Proposed state budget cuts contradict state values, WSU president says

Posted: 12:00am on Nov 13, 2011; Modified: 1:32am on Nov 13, 2011

The president of Washington State University, during a visit to the Tri-Cities last week, said Gov. Chris Gregoire's budget cut proposal runs counter to the core values held by Washingtonians.

He also voiced strict opposition to a legislator's suggestion to completely close branch campuses such as WSU Tri-Cities.

"(The budget proposal) fundamentally changes who we are," said Elson Floyd, who took on leadership of WSU four years ago, shortly before the recession triggered a series of cuts in state funding to the university.

Floyd and WSU Tri-Cities Chancellor Vicky Carwein spoke to the Herald's editorial board about the upcoming round of cuts.

The governor included a 15 percent reduction in money for the state's colleges and universities in a list of proposed cuts last month.

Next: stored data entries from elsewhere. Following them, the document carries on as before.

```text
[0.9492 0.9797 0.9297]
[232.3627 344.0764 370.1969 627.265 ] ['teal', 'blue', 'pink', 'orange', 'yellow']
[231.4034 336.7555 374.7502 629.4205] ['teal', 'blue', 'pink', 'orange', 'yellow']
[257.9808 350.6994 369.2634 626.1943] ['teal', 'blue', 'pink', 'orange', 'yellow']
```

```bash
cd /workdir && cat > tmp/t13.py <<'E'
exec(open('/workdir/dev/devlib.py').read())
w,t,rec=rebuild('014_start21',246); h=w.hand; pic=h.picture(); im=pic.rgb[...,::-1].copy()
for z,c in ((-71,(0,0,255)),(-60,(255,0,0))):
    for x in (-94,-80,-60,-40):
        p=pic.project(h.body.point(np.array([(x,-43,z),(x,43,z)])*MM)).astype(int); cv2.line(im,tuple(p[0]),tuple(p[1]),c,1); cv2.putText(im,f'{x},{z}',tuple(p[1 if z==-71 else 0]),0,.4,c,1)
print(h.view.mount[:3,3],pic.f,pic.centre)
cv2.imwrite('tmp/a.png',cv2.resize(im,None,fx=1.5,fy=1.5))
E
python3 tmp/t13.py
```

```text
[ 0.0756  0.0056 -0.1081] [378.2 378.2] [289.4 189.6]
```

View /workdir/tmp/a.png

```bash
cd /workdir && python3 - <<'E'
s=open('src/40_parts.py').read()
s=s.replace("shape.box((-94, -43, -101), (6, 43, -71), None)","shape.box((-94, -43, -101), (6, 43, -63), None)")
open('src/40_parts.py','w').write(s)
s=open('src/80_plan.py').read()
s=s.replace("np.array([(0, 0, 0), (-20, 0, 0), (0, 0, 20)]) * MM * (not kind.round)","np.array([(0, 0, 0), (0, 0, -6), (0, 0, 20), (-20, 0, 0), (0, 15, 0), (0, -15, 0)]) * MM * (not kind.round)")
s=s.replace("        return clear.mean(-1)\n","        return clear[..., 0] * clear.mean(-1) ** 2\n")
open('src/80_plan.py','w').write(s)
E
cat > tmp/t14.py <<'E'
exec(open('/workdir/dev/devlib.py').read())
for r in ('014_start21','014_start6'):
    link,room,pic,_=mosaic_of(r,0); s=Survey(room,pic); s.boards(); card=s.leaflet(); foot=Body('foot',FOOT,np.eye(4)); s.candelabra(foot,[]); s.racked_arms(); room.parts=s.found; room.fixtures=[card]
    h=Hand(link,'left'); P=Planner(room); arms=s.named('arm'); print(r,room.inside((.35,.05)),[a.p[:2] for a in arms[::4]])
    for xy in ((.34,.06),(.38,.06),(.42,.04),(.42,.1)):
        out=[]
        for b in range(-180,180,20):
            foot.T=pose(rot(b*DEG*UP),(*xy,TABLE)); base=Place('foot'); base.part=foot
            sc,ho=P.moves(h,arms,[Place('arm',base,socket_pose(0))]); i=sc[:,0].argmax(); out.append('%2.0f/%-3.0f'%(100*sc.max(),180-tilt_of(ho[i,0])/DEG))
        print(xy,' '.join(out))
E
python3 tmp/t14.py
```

Floyd said he was "very much opposed to that budget."

And a suggestion by Rep. Kathy Haigh, D-Shelton, to close at least some of the state universities' branch campuses, is a "nonstarter," he said.

Branch campuses such as the one in Richland increase access to higher education, Floyd said. This is crucial because three-fourths of all jobs in the near future will require a college degree, he said.

And the Tri-City campus serves many who might not go to college if they had to move away to Pullman or Seattle, Carwein said.

About 40 percent of WSU Tri-Cities students are low-income, half are the first in their families to go to college and about three-quarters rely on some kind of financial aid, she said.

Since WSU began admitting freshmen in the Tri-Cities in 2007, tuition almost has doubled, Carwein said.

"Those continuing tuition increases are worrisome," she said.

Enrollment, which had been steadily increasing in previous years, was flat this fall, Carwein said. Further tuition increases might lead to a drop in enrollment, she said.

And those increases aren't because of rising expenses at the university, Floyd said. The burden to pay for education is being shifted from the state to students, he said.

The state used to pay for about two-thirds of WSU's operating costs, he said. It now pays about 25 percent of the university's expenses.

The cost of educating a student is nearly unchanged since the '90s, said Darin Watkins, a WSU spokesman. Adjusted for inflation, the university has spent about $15,000 a year on each student for the past 15 years.

Students this year pay about $10,000 a year to attend WSU, not counting textbooks, boarding or fees.

The university has taken a number of steps to trim its budgets since 2009, Floyd said.

It cut nearly 600 jobs, eliminated three entire academic programs, consolidated several departments and slashed four administrative vice president positions, he said.

More cuts are increasingly difficult, he said.

To help balance the state's education budget, the university must reach even more partnerships with private businesses and reform the way it does business, Floyd said.

But revenue increases -- i.e. raised taxes -- must be included in any balanced approach, he said.